What a load of guff. What would be the point of lowering the benefits bill if the way you go about is creating a whole load of non-jobs using borrowed money, thereby increasing the deficit still further – and with it the crippling amounts of interest that have to be serviced? This is why lefties should never have control of the economic tiller.

I’m sorry I can’t agree, we can’t live on debt, labour seems to think robbing Peter to pay Paul will solve things, they won’t they will get worse, debt increases growth is stymied by international issues not just domestic and we will swan dive into a Greece situation, not nice far harder austerity will come then

3. gastro george

I see the debt-monkeys are jibbering again.

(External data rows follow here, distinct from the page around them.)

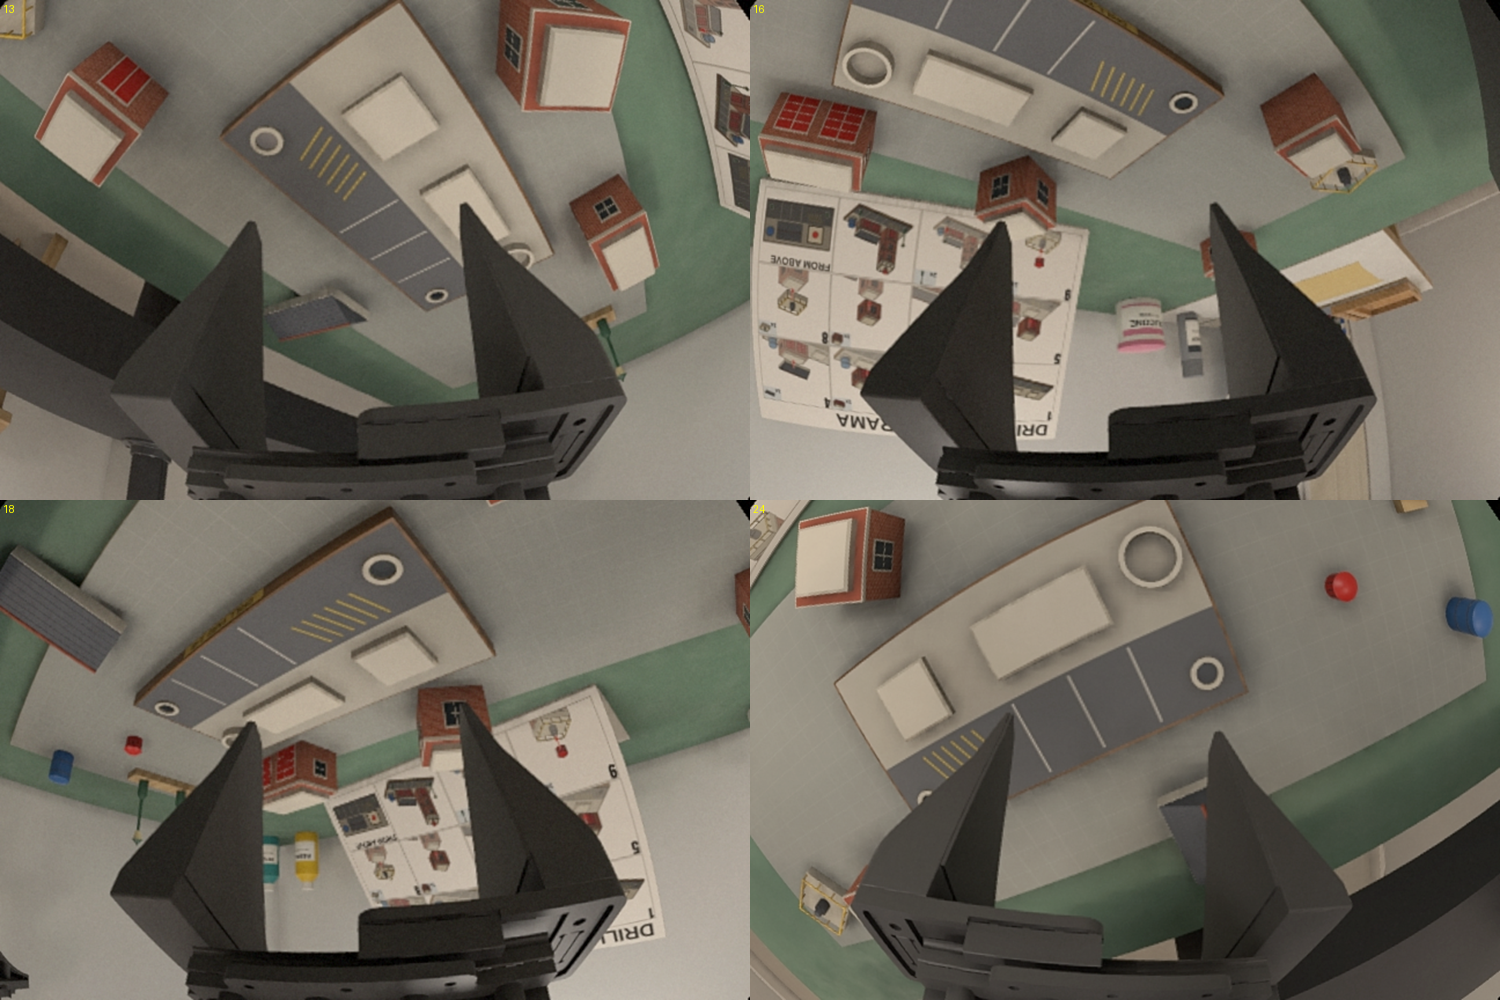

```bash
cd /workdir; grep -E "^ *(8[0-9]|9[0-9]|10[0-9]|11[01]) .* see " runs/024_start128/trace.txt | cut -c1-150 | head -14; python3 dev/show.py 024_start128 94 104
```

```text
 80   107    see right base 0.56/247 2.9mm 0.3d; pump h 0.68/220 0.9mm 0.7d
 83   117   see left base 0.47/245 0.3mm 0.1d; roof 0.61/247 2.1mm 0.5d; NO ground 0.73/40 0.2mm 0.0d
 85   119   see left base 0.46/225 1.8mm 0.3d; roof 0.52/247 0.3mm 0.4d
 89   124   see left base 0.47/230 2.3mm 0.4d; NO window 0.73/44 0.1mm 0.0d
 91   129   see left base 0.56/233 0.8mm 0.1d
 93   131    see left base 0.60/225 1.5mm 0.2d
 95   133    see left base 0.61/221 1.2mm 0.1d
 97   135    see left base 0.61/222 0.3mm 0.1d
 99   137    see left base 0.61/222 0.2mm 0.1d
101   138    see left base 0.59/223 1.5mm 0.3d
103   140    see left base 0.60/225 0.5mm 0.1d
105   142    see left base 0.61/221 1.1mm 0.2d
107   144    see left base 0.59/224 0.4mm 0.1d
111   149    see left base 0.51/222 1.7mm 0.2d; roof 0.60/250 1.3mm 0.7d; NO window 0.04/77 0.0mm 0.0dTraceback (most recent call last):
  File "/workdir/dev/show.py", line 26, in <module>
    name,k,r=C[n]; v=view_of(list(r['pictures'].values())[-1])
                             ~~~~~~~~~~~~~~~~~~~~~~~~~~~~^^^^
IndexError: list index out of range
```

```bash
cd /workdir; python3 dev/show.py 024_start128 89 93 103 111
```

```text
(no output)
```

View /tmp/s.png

There is a desperate need for proper social housing. I’d like to see good old-fashioned council housing built to a modern version of Parker-Morrison, with constraints on the right-to-buy. It’s a lot to ask for but I reckon it could be done if Labour became less nervous about the Daily Mail. Dacre’s going to be retired soon anyway.

I see the inhabitants of Never-Never land where money grows on trees, insults are cheap and debt is the same as deficit are sneering again.

6. gastro george

@5 Colin

Like austerity is working so well, no?

What brand of debt-monkey are you? Goldbug? Austrian? Still living in the pre-fiat world?

It takes money to make money.

Colin and Peter.

Have you not noticed that the National debt has gone up since the Tories got in power. It is the only thing that grows along with unemployment which is predicted to be 2.6 million people (8.1%) this year. Lack of employee rights has led to under employment and a growth in part time work and years of no pay rise and wage cuts for millions of hard working British people.

The Economy has gone into a double dip recession and we are probably heading for a triple dip after one pathetic olympic fuelled quarter of dodgy statistical growth. Managers report no confidence in our prospects and we are likely to lose our triple A credit rating that Cameron has told us is why we must bear so much pain.

Austerity is not working. The Tories have failed the country. We need a new direction.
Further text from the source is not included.